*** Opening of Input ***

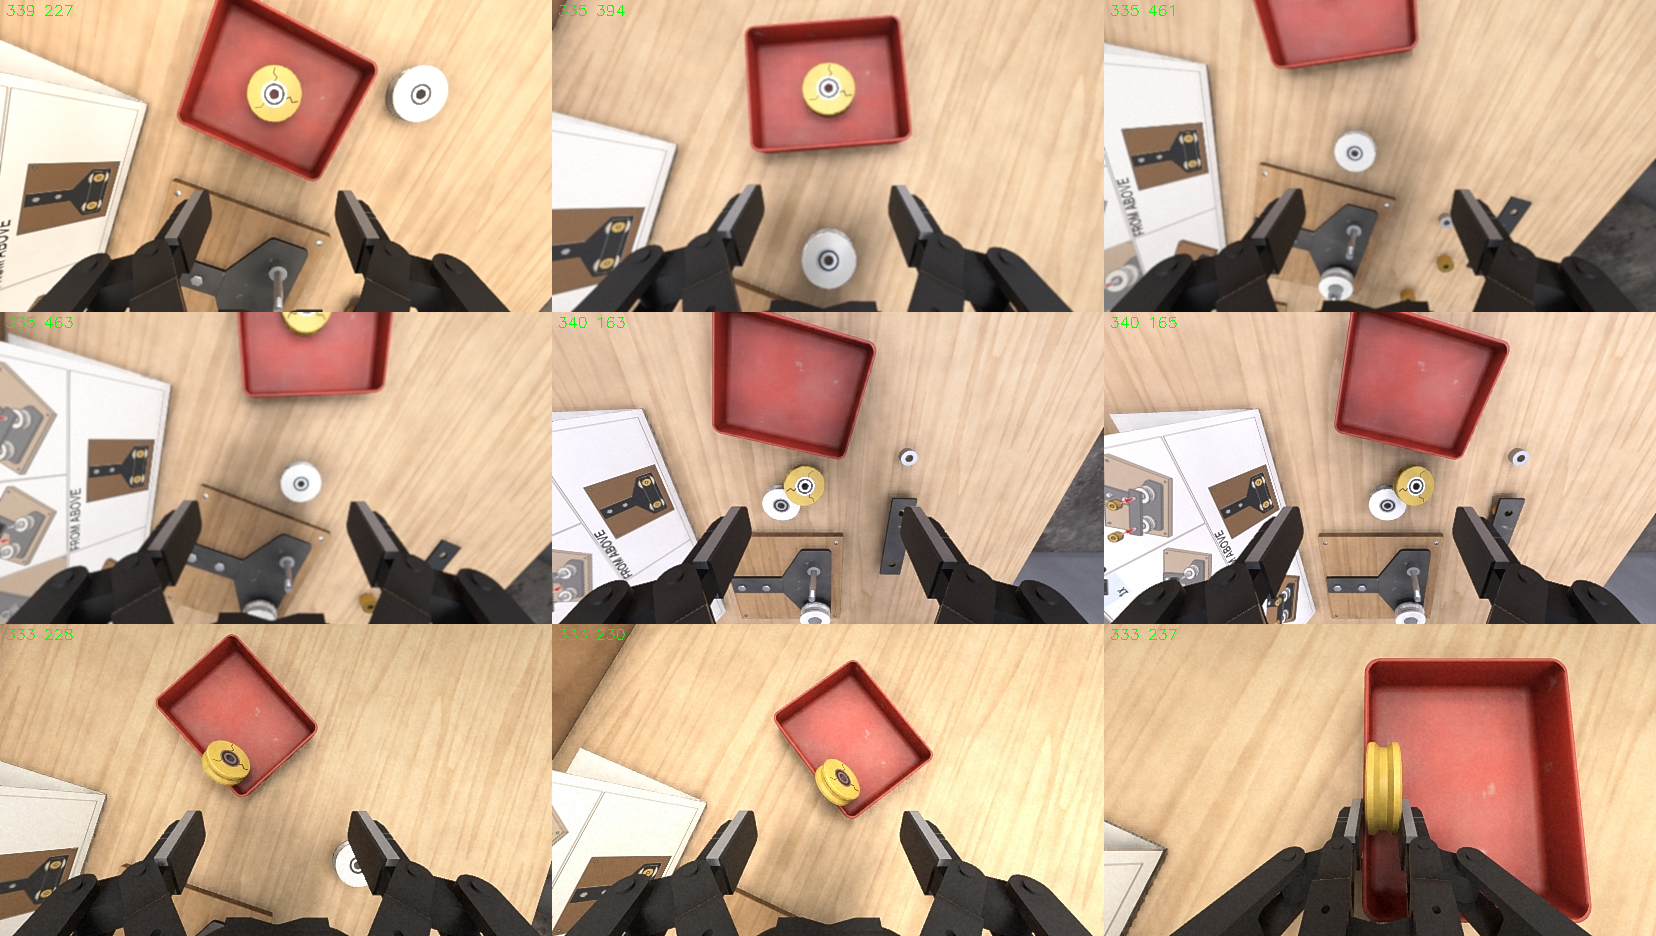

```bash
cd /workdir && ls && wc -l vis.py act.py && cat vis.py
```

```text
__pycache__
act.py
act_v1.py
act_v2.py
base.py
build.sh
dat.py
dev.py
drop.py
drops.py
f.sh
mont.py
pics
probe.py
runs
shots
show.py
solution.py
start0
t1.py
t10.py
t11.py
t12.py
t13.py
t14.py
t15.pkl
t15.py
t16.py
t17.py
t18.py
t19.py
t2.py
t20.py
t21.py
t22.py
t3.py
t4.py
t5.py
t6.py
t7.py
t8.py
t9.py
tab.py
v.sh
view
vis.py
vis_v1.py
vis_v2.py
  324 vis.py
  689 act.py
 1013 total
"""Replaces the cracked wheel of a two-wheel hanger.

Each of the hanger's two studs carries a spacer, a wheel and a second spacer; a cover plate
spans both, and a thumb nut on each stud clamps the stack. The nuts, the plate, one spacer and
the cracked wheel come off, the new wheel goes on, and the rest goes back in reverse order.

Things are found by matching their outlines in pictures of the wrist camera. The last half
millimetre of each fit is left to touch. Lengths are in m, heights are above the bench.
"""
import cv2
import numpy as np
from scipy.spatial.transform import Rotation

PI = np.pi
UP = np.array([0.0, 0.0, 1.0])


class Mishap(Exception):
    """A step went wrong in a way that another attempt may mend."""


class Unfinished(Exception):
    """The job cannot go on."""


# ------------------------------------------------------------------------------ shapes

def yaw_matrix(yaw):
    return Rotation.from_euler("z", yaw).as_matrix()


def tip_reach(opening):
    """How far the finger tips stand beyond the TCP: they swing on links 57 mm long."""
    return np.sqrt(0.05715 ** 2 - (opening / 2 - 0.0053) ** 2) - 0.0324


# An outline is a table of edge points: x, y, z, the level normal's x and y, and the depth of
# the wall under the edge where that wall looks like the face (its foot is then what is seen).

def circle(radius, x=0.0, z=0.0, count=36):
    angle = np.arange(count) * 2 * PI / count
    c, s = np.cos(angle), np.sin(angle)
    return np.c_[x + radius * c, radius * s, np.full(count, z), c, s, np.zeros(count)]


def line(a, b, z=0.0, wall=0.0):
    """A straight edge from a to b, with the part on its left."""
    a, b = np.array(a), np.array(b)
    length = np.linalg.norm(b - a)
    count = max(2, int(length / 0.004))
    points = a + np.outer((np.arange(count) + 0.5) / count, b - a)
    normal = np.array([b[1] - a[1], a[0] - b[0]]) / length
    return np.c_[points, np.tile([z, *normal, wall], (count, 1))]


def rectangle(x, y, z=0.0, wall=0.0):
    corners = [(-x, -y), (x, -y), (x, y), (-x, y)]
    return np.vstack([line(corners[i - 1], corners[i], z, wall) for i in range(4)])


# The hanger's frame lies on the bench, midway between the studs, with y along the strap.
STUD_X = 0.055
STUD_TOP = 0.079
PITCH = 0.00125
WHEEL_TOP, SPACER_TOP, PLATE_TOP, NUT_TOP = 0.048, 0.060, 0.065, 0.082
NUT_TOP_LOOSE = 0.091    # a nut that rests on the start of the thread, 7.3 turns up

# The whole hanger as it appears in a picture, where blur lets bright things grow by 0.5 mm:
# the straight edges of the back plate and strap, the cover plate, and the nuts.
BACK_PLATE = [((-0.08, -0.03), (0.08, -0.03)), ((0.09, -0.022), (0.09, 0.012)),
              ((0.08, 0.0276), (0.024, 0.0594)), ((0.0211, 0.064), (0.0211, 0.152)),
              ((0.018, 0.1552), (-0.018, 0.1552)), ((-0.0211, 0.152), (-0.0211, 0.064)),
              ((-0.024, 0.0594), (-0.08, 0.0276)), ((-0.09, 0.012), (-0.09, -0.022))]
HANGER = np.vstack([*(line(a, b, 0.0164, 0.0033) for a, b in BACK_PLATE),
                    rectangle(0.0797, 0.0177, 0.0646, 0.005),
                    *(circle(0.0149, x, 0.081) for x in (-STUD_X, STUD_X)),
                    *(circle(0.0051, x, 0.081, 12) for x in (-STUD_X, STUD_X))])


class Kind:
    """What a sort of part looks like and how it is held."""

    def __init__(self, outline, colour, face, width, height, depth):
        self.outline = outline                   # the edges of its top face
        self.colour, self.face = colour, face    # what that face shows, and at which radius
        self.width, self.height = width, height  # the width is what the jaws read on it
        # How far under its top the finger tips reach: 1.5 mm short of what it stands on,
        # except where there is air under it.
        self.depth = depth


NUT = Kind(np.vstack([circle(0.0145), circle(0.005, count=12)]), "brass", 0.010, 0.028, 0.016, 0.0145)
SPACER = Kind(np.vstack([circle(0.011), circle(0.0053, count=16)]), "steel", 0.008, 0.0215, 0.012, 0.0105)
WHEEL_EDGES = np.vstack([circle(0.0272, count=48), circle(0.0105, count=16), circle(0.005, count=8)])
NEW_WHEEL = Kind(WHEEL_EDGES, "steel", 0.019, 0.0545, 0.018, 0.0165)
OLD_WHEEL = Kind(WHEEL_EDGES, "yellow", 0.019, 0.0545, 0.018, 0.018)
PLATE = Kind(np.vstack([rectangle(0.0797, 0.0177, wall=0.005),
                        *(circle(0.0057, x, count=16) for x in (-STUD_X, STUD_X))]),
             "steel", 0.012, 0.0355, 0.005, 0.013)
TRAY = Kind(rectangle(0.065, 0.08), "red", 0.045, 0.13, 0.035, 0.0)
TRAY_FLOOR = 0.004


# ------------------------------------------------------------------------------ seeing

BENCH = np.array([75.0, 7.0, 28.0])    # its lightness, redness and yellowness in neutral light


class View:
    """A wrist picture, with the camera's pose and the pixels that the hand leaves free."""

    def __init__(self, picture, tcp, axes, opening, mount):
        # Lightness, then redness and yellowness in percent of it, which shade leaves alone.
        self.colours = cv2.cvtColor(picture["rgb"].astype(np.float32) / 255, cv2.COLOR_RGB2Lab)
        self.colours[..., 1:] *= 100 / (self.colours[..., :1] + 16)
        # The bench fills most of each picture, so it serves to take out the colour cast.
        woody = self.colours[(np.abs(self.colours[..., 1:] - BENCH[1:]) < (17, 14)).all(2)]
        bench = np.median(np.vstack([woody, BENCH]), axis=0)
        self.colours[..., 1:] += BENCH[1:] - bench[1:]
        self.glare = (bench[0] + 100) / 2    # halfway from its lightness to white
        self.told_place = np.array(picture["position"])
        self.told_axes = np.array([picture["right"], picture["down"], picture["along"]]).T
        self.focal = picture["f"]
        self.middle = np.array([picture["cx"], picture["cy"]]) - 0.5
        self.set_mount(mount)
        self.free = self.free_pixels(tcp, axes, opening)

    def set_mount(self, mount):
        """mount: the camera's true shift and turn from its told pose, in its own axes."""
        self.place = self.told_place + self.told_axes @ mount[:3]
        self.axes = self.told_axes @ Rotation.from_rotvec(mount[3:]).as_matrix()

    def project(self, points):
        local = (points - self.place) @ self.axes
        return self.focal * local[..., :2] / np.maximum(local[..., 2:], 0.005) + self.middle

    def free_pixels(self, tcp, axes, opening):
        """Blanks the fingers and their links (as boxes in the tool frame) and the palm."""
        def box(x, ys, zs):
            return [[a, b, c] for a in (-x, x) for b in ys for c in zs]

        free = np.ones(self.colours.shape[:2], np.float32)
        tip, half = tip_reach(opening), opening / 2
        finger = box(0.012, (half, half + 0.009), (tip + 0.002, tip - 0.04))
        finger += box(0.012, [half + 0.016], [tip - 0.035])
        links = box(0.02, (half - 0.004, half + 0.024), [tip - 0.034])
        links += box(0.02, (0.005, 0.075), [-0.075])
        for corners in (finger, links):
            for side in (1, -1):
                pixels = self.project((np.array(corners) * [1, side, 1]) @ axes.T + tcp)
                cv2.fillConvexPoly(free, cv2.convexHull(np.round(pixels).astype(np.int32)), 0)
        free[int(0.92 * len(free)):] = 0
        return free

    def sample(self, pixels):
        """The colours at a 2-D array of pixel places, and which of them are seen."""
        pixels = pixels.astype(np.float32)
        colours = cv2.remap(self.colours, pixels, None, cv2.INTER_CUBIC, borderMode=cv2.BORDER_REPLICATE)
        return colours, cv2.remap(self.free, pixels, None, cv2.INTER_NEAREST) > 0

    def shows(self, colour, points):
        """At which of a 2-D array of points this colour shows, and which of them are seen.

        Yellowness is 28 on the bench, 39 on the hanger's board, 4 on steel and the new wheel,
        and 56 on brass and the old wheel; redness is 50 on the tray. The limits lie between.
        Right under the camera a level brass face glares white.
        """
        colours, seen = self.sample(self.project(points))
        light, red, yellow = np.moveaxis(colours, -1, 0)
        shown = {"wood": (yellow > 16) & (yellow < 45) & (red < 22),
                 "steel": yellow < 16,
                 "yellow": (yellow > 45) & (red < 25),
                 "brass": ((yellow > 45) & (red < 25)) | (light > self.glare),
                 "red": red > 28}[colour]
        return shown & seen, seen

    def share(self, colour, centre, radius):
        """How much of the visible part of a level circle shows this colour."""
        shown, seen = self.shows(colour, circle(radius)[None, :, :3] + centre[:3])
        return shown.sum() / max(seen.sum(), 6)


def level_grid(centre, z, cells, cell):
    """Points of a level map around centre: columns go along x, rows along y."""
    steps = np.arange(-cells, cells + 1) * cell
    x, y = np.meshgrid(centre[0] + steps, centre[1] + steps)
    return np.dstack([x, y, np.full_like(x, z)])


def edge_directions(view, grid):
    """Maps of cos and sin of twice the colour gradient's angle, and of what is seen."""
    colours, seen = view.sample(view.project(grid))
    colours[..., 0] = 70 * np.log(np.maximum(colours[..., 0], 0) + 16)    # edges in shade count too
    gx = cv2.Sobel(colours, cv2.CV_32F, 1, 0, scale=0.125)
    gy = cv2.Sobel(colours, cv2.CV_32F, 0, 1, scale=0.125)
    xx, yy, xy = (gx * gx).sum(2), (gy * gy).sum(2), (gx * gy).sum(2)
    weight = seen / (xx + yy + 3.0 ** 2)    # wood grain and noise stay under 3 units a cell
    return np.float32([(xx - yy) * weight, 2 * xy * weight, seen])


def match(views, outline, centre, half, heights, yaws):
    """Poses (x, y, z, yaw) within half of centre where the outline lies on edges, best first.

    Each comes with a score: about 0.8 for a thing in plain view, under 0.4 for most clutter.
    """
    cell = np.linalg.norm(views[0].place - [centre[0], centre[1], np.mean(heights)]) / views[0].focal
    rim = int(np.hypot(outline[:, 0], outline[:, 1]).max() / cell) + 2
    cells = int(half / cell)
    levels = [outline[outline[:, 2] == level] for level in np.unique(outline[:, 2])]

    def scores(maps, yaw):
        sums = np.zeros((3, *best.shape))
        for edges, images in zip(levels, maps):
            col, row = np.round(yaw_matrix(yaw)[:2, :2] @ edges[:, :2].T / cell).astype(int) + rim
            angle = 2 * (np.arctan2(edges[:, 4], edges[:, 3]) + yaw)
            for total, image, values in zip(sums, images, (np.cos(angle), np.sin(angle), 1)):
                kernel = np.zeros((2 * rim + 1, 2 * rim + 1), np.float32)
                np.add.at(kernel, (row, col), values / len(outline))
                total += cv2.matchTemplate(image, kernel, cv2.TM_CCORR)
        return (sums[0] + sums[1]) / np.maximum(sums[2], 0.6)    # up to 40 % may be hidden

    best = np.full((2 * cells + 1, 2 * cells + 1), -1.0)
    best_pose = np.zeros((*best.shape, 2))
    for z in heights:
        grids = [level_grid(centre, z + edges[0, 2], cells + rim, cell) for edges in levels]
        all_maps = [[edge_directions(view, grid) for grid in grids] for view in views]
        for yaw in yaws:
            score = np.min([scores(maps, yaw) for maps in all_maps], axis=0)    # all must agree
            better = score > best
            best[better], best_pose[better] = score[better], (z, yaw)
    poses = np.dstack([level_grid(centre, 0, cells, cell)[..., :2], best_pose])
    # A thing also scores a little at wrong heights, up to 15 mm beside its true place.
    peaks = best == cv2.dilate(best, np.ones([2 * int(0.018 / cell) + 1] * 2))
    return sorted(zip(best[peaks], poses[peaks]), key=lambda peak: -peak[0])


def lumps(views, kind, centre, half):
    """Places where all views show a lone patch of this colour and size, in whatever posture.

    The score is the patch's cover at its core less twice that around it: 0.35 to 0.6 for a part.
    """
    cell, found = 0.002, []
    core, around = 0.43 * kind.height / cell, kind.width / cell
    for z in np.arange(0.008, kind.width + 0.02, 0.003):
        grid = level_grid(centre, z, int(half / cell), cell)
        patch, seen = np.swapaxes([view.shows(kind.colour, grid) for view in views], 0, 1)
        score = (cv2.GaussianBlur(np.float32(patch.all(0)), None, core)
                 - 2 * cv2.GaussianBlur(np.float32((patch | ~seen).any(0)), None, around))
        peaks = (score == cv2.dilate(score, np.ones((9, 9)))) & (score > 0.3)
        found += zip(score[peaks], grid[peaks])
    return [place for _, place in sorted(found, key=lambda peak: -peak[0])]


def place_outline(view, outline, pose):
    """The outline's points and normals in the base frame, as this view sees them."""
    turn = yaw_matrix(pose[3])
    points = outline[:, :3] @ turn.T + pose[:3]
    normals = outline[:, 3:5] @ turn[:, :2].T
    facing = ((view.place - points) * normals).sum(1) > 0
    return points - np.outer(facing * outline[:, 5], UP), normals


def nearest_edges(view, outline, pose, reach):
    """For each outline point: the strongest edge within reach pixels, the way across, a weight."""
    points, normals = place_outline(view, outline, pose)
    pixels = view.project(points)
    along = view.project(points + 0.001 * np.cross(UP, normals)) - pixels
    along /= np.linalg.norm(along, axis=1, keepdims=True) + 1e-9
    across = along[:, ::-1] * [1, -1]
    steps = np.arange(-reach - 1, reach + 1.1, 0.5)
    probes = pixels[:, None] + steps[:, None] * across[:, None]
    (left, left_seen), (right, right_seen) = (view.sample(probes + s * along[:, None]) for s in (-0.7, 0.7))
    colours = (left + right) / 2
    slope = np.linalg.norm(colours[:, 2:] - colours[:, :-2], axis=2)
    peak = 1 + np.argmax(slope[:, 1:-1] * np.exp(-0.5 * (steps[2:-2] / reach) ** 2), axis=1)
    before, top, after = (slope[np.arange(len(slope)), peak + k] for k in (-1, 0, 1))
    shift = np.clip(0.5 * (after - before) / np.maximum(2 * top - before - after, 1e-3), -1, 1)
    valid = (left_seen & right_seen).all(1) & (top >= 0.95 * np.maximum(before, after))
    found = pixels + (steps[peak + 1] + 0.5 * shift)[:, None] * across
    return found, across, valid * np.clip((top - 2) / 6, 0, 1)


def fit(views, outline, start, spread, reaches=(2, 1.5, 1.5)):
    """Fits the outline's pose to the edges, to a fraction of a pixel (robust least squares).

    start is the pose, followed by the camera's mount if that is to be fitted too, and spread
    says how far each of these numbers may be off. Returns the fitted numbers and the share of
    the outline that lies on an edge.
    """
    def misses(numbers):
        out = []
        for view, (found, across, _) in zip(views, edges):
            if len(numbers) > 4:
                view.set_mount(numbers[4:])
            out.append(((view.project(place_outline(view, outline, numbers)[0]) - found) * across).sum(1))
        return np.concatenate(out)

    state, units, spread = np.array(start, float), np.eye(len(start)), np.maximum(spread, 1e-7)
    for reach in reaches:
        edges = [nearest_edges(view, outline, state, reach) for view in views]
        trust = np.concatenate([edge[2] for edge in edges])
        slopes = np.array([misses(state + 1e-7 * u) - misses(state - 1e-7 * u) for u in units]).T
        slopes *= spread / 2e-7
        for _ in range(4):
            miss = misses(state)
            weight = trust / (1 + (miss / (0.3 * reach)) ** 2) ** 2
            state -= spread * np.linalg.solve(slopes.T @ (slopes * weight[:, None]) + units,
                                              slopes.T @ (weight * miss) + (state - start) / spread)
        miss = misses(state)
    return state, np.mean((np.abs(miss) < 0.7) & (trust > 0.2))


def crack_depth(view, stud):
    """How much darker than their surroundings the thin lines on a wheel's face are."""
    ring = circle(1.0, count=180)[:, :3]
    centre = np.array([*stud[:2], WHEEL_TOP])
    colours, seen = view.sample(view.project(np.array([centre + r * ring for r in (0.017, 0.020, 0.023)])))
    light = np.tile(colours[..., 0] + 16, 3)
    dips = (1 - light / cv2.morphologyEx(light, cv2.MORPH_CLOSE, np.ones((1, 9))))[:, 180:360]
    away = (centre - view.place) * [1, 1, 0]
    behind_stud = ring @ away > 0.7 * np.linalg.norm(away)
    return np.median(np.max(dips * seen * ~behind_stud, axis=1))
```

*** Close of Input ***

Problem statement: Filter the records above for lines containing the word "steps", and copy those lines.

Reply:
    steps = np.arange(-cells, cells + 1) * cell
    x, y = np.meshgrid(centre[0] + steps, centre[1] + steps)
    steps = np.arange(-reach - 1, reach + 1.1, 0.5)
    probes = pixels[:, None] + steps[:, None] * across[:, None]
    peak = 1 + np.argmax(slope[:, 1:-1] * np.exp(-0.5 * (steps[2:-2] / reach) ** 2), axis=1)
    found = pixels + (steps[peak + 1] + 0.5 * shift)[:, None] * across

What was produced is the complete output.